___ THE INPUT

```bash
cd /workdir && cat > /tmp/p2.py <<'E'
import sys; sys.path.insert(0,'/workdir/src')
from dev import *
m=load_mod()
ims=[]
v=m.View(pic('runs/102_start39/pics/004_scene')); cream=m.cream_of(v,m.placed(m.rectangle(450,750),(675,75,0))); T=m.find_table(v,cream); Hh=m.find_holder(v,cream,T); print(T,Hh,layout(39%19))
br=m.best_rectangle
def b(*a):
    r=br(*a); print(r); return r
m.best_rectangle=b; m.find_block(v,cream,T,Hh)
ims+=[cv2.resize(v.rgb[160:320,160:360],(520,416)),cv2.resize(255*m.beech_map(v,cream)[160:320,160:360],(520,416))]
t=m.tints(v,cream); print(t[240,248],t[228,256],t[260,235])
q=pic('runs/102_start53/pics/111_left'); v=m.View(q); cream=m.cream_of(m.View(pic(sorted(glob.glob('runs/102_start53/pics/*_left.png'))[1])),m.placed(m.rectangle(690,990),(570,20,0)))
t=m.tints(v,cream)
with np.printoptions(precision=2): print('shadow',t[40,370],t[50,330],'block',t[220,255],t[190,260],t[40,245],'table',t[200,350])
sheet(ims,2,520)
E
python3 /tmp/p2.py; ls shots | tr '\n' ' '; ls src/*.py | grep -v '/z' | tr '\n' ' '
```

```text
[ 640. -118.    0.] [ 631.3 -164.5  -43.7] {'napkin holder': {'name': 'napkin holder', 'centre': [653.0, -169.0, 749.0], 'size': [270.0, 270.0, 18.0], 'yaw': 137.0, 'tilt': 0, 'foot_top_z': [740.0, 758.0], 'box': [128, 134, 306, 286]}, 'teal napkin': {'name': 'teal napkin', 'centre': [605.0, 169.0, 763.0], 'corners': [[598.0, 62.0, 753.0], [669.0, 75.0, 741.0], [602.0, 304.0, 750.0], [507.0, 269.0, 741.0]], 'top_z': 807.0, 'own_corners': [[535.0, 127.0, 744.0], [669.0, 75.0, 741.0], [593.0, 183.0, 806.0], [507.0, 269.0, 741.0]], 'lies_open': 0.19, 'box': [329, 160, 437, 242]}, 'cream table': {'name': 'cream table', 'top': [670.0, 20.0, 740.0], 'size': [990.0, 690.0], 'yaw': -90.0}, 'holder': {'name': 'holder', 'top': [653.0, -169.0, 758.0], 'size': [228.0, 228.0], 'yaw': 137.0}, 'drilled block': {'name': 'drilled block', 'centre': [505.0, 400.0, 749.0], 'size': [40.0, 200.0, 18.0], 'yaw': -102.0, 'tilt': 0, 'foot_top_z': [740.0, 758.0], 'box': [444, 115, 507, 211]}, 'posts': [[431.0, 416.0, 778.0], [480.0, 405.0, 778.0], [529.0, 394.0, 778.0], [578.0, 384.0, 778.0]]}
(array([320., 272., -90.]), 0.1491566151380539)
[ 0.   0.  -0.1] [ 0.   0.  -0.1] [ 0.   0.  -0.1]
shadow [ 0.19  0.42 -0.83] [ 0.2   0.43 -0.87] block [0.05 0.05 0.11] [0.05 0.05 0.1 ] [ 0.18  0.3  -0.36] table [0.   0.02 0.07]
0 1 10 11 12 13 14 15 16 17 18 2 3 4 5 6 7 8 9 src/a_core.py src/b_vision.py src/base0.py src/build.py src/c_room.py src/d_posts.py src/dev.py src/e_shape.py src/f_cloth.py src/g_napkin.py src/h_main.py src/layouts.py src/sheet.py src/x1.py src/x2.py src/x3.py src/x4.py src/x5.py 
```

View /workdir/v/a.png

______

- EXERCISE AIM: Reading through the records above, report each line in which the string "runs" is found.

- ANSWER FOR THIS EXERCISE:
v=m.View(pic('runs/102_start39/pics/004_scene')); cream=m.cream_of(v,m.placed(m.rectangle(450,750),(675,75,0))); T=m.find_table(v,cream); Hh=m.find_holder(v,cream,T); print(T,Hh,layout(39%19))
q=pic('runs/102_start53/pics/111_left'); v=m.View(q); cream=m.cream_of(m.View(pic(sorted(glob.glob('runs/102_start53/pics/*_left.png'))[1])),m.placed(m.rectangle(690,990),(570,20,0)))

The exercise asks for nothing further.